Don’t Fix What Ain’t Broke

Sometimes I think the universe or Fate has to intervene to tell us something when we’re clearly refusing to listen to anything else but our constant self-talk and self-doubt.  And today, one message came loud and clear – again.

Don’t fix what ain’t broke.

A week or so ago, I posted that I was going to let a book go twenty minutes before my son’s school aide raved about a book she’d read on the Kindle I’d loaned her.  The book, of course, turned out to be the draft of the book I was about to let go.

And so I hunted down the version she had read (I have over 20 now) and found it. Then I started editing that version which happens to be the one closest to the original draft, bearing the same voice as its predecessor – it’s prequel – Loving Ashe.  Unfortunately, the critic took over, deleted 20k words and began adding new chapters, changing the tone, the voice, and the overall mood of the story – just like it tried to do ten other times in the last year.

Then Dropbox stopped working two days ago, refusing to save the new versions in the remote folders.  And when I transferred the file over to my iPhone so I could run it through Voice Dream Writer (which does amazing text-to-speech in a word processing environment), the file that got transferred was an older one from a month ago, before I butchered 20K words from it and changed the overall tone.

Today while listening to “Salli” read my manuscript back to me – the unbutchered version – anxiety hit again and I realized then why I was a bunch of nerves.  No matter how the more mature writer in me would like to overhaul the whole thing and produce something so sleek and representative of my marketing-conscious writing style (AKA “write to market”), my subconscious still prefers the original version where I wrote because I absolutely just loved to write.

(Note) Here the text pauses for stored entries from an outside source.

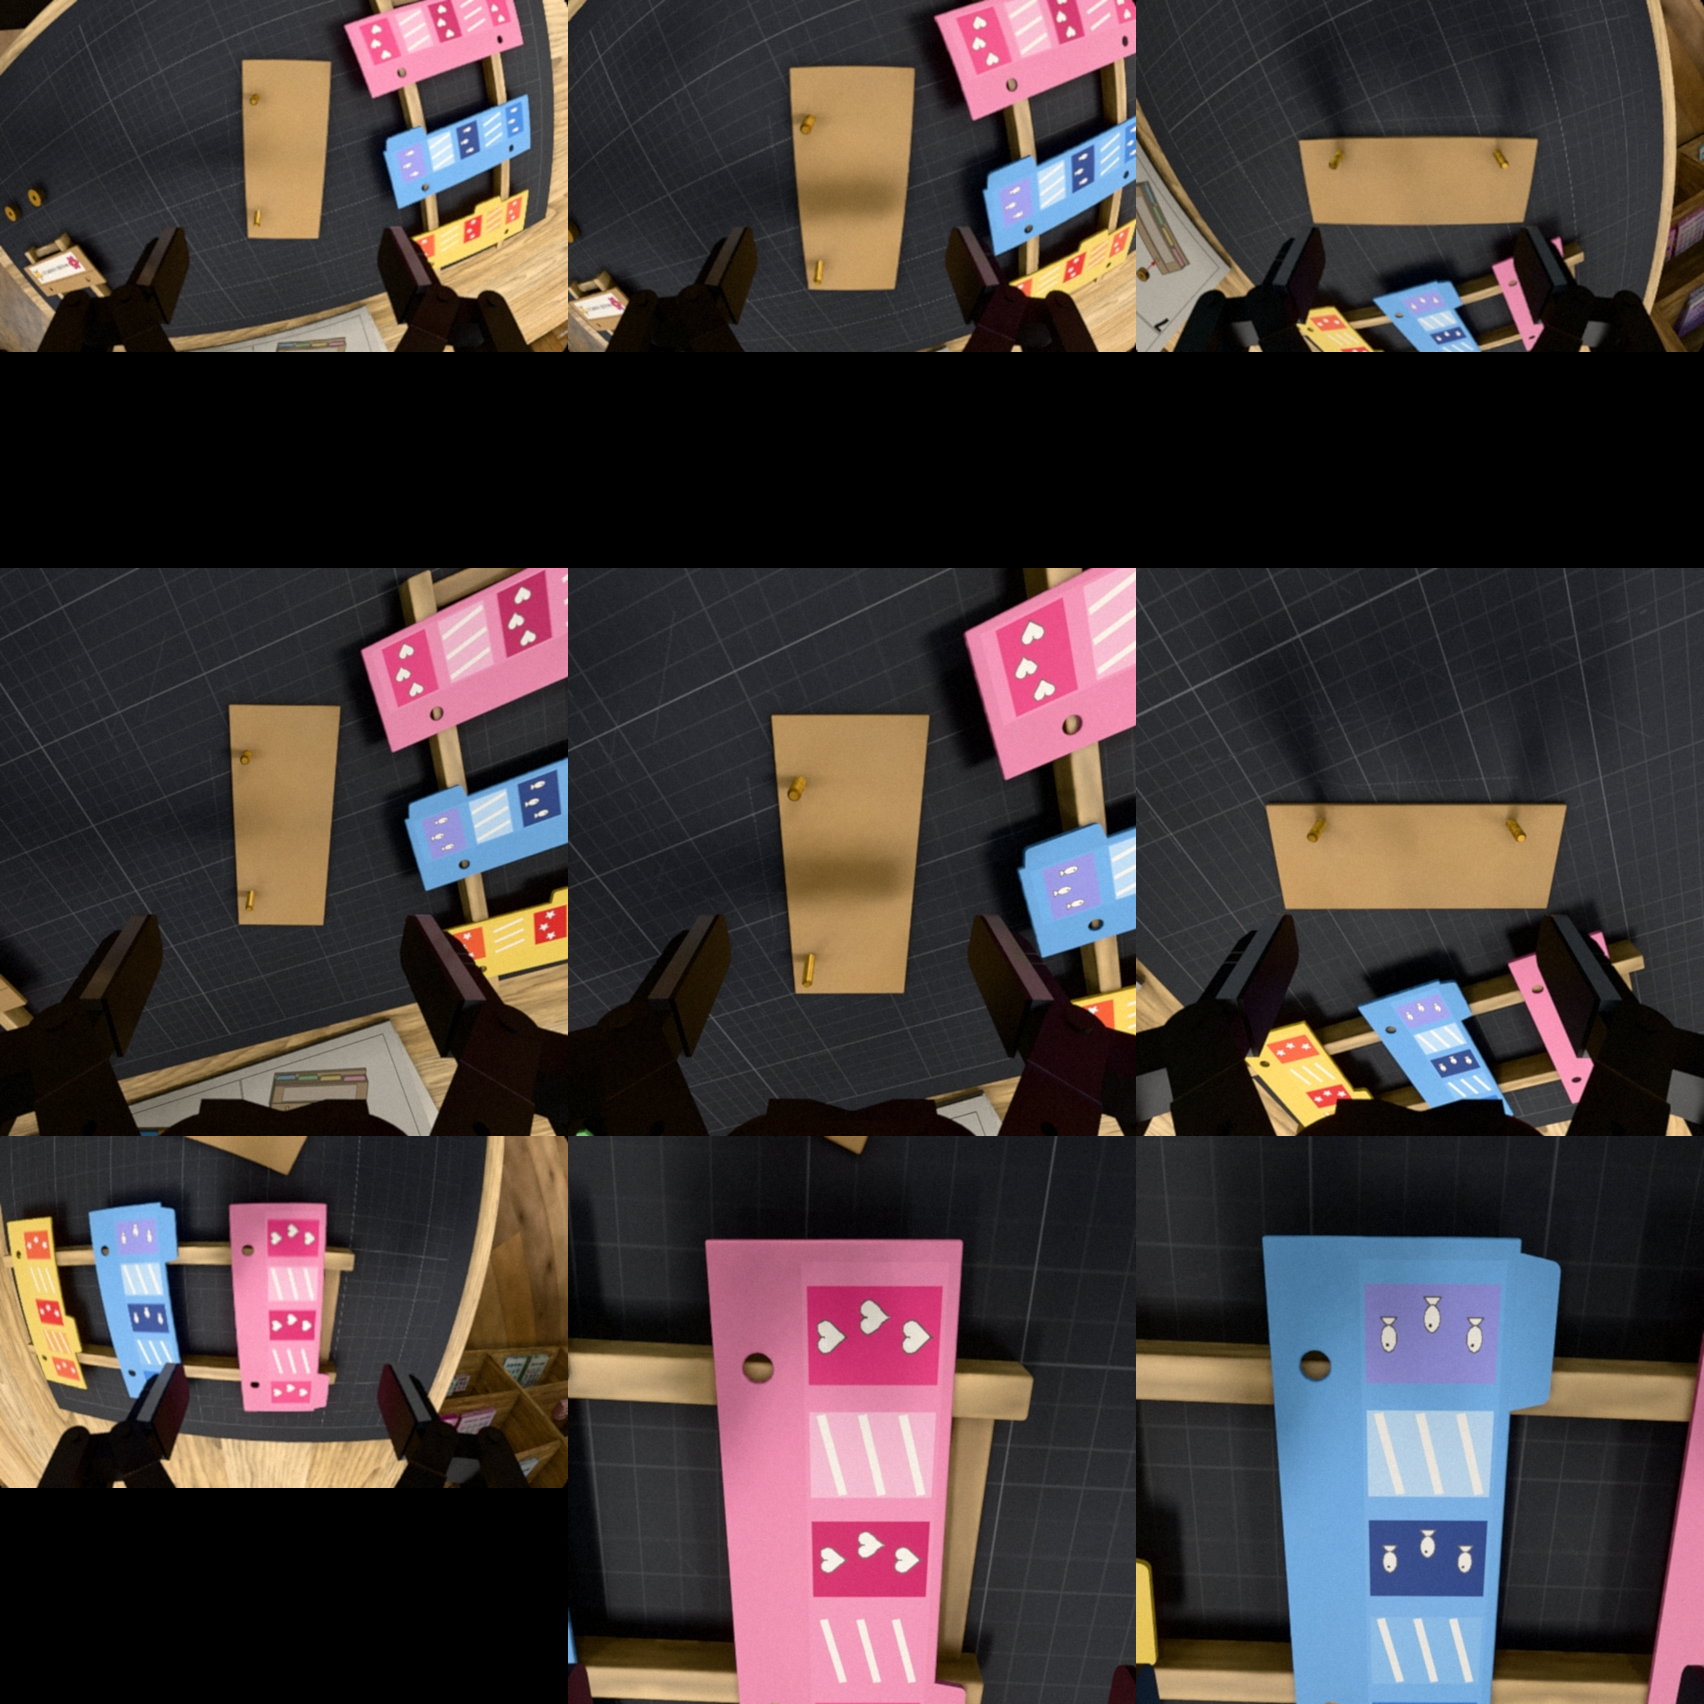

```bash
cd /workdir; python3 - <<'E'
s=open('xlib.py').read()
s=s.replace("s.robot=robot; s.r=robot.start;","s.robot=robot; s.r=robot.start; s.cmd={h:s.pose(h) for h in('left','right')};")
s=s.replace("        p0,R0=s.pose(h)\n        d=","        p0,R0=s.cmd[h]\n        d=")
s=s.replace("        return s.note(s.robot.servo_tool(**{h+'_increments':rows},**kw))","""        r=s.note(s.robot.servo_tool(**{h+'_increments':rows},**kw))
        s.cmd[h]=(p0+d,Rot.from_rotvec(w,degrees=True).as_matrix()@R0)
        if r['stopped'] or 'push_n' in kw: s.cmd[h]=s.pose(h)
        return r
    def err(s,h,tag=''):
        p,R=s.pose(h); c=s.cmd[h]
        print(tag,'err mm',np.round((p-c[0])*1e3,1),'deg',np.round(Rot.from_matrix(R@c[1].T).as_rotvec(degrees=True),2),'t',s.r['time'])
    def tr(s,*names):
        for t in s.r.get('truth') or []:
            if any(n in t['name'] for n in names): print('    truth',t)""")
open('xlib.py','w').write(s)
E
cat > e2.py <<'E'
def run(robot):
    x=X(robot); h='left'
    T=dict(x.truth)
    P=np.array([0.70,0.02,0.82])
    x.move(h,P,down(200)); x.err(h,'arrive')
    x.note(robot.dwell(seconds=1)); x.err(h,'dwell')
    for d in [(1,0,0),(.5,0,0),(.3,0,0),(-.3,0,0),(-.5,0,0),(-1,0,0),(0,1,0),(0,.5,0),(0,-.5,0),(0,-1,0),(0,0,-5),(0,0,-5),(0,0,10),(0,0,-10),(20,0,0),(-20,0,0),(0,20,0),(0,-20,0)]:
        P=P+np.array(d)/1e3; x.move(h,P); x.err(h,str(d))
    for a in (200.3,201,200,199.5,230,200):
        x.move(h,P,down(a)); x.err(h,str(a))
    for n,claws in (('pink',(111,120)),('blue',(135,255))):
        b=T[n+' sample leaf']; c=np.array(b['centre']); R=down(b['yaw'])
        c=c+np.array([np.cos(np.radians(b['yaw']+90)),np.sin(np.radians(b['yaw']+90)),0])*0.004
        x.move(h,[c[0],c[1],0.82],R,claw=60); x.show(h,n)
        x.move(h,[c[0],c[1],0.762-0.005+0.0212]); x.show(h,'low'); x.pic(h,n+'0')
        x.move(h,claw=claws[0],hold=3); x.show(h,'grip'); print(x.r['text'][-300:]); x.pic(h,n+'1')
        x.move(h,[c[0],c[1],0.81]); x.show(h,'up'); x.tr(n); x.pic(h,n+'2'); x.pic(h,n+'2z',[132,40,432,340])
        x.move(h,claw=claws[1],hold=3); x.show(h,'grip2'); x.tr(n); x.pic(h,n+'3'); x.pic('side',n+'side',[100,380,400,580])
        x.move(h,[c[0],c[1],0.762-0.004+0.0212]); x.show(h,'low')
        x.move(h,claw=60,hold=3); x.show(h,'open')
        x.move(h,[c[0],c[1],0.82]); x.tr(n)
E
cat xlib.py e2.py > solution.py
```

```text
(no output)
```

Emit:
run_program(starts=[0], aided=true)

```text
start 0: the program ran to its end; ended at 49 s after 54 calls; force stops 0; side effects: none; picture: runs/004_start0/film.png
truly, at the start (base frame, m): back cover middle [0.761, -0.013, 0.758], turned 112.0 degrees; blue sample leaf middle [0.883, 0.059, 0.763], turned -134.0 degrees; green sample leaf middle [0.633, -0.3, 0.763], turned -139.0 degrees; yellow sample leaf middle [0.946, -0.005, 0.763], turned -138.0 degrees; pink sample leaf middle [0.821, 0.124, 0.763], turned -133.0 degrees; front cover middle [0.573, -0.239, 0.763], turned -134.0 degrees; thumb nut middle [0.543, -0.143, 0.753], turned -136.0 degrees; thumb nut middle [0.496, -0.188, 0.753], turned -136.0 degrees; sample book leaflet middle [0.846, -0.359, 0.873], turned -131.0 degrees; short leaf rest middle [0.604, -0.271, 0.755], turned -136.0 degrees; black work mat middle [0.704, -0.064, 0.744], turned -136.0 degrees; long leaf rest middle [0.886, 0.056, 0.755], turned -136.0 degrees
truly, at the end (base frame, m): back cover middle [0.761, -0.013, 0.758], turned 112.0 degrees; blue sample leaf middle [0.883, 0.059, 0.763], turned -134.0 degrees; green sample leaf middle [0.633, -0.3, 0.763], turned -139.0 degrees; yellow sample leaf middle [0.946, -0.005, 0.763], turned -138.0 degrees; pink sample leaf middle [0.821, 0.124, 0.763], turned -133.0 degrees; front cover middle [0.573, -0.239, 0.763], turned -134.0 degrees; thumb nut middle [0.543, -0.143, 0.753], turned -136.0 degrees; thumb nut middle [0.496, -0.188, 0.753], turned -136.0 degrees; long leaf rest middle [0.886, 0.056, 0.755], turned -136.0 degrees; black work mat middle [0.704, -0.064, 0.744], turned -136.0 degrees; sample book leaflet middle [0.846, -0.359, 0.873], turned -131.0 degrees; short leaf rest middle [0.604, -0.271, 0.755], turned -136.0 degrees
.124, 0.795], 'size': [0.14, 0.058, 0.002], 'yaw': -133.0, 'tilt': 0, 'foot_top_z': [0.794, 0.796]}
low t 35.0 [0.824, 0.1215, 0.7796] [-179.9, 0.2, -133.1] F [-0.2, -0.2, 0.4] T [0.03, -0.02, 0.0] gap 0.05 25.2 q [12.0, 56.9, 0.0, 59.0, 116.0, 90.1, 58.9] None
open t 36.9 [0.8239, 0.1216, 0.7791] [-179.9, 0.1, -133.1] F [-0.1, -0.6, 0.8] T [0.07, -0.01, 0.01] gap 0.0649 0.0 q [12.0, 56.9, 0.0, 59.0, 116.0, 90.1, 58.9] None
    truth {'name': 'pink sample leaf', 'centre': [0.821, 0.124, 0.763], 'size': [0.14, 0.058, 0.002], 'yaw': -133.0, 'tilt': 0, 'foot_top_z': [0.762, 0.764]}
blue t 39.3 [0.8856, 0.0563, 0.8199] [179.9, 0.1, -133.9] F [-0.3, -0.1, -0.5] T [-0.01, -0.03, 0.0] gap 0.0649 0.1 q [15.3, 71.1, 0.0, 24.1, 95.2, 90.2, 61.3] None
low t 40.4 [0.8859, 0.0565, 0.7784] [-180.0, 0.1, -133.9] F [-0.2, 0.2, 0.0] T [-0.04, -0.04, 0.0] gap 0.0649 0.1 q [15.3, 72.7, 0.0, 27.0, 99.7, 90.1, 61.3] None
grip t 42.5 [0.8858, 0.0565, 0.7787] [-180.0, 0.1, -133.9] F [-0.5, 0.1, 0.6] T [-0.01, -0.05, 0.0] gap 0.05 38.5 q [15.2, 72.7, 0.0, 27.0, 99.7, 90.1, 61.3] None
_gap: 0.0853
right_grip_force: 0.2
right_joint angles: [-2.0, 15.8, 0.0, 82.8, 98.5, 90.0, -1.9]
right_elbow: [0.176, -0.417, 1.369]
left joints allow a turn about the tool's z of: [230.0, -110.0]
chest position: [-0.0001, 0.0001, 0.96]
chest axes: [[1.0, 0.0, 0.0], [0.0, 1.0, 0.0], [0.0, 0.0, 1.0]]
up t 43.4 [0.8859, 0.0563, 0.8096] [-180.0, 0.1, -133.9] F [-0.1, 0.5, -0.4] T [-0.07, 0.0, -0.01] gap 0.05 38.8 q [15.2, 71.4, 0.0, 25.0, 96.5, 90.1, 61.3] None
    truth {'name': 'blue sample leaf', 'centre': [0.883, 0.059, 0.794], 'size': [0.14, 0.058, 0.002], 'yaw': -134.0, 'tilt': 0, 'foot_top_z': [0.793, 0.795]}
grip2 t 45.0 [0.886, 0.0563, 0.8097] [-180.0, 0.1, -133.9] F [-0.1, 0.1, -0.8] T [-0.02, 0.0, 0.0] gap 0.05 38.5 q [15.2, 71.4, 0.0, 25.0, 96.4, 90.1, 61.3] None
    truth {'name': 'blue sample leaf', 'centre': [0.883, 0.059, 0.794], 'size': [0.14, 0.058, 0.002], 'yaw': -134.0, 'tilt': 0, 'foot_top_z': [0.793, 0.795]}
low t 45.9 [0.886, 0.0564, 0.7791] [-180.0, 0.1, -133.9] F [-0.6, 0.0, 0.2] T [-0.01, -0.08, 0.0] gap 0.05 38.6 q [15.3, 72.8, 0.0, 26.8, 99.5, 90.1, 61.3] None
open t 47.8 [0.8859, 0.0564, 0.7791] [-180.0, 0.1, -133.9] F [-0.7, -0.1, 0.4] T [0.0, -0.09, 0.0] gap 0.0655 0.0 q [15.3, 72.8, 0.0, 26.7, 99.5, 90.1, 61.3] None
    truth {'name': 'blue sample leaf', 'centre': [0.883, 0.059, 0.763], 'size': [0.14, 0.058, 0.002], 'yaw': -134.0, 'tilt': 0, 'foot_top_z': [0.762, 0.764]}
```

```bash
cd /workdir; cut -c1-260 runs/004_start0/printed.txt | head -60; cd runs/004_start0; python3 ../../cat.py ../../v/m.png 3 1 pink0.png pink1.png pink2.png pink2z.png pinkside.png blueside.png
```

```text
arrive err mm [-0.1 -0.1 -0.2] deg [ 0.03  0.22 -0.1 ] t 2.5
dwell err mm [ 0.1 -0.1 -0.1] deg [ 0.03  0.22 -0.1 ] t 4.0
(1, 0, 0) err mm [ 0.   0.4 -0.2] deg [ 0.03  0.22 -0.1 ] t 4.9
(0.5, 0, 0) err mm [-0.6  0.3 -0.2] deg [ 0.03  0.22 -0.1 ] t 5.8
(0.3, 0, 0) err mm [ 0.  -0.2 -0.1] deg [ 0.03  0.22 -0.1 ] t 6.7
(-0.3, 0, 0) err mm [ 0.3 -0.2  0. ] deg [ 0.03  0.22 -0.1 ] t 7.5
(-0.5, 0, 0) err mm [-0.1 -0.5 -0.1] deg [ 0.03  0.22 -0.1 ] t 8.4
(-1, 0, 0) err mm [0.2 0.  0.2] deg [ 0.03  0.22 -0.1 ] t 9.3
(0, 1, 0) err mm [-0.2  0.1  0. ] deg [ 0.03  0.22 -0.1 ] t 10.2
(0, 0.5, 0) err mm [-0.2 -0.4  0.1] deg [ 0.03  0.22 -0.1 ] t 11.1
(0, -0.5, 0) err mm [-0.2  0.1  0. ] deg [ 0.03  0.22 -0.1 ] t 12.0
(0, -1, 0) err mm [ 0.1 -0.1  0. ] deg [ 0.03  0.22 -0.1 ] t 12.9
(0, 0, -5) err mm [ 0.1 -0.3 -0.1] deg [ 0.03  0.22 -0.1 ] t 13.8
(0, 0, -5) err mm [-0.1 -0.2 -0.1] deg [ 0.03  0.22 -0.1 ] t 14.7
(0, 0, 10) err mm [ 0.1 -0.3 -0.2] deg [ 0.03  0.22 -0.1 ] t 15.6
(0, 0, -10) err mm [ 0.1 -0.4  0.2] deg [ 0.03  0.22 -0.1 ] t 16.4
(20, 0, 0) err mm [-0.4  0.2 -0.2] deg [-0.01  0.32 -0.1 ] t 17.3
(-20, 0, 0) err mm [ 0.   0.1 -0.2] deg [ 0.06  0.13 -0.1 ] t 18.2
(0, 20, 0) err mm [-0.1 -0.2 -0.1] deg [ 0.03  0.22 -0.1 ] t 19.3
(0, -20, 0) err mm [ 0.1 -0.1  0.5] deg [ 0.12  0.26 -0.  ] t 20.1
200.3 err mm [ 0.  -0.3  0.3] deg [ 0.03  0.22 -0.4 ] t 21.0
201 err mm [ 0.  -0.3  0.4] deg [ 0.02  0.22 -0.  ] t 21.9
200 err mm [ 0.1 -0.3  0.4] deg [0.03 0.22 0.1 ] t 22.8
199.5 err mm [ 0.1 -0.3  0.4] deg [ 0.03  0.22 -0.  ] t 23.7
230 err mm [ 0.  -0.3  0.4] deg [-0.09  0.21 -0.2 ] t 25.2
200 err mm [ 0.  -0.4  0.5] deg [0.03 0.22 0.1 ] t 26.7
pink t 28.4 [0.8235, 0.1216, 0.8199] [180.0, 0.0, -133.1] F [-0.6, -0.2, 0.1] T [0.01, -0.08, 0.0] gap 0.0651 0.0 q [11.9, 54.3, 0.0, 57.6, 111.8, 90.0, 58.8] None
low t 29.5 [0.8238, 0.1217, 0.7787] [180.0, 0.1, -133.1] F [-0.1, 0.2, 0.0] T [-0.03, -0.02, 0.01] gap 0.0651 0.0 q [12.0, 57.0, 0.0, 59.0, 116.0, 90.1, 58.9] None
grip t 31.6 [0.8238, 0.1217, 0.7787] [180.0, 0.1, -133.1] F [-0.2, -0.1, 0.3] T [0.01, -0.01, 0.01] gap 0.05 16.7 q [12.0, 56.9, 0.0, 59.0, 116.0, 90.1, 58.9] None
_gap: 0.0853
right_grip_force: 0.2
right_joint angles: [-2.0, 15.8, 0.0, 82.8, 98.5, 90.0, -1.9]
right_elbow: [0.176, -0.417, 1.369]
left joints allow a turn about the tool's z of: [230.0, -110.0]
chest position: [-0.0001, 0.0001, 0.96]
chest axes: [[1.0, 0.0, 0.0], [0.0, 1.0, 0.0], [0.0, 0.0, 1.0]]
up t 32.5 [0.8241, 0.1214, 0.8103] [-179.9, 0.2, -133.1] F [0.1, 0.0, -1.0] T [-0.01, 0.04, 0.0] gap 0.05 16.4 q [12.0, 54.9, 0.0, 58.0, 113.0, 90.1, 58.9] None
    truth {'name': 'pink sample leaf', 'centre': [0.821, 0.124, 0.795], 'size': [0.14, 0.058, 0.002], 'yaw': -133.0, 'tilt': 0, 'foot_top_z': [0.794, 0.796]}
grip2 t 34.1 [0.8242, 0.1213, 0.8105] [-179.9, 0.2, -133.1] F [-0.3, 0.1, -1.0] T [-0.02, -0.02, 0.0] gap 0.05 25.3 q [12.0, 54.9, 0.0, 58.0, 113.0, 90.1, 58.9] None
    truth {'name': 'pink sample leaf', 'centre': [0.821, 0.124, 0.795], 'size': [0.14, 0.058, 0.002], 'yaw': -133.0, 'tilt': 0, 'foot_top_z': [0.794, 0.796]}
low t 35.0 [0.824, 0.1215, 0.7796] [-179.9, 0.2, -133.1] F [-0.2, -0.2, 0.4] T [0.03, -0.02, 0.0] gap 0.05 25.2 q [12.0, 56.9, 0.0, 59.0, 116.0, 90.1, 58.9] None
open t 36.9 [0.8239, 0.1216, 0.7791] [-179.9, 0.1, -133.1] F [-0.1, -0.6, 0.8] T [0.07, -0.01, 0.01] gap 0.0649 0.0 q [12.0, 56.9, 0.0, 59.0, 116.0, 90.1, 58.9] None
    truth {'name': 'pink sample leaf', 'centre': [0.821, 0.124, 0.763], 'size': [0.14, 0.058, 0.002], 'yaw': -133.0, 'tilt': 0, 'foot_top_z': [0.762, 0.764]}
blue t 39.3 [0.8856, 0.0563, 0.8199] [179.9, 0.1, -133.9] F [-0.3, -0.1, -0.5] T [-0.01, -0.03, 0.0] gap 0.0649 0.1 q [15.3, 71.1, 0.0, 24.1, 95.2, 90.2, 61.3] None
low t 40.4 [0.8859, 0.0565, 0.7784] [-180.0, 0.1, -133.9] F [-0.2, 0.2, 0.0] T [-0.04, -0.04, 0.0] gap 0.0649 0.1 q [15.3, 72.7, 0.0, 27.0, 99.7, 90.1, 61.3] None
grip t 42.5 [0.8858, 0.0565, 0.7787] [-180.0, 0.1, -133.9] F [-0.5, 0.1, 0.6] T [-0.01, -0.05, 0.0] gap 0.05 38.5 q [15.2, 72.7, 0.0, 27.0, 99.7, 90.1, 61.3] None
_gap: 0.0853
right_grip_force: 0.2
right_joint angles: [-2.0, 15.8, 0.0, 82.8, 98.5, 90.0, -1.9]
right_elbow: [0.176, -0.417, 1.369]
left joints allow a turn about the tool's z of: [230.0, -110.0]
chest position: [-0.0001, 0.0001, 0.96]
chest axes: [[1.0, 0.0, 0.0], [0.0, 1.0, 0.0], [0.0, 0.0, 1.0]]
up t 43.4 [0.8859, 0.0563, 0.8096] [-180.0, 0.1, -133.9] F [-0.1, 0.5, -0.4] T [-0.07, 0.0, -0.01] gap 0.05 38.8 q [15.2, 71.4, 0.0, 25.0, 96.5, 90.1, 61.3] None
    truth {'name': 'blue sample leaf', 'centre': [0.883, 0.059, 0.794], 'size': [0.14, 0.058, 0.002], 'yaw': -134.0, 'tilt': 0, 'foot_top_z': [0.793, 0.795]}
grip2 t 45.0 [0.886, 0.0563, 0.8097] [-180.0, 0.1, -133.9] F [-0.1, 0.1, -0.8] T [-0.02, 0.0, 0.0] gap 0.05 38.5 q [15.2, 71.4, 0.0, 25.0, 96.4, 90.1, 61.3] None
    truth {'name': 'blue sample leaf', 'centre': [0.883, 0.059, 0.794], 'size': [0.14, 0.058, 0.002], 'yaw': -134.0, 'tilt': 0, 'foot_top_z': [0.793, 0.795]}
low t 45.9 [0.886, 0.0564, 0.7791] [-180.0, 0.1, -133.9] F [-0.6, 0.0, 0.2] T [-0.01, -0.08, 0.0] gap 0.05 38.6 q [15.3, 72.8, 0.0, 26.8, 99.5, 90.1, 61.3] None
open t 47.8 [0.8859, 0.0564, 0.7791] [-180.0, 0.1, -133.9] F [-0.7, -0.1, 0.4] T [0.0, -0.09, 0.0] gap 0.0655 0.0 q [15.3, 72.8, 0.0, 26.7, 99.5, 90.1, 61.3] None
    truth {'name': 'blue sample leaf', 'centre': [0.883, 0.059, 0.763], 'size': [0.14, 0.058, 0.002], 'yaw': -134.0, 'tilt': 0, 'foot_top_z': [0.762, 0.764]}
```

Now while it may seem that I harp on and on about words, if you’ve read my books, my stories, every one of them, boil down to character.  I like deep POV – like, deep-deep POV to the point that I don’t write in one genre.  In fact, my last book, Everything She Ever Wanted, was an exercise of reining in deep POV for the sake of making it fit, at least, one genre – contemporary romance.  It failed with Harlow (in a good way!), but it worked to an extent with Dax.

The new chapters I had added to Loving Riley the last two days had none of that.  Like all the “new” versions that came before it, the new chapters were sleek, smooth, and expedient in its narrative.  But deep POV was gone, leaving my character cold.  Oh, so cold.

And maybe that’s why my nerves rebelled like they always do.  The message (Dropbox failure and all) came loud and clear: Don’t fix what ain’t broke. Let the book go, and for crying out loud, move on.

Brendan James performing “Nothing For Granted” (or what I call Dax’s song)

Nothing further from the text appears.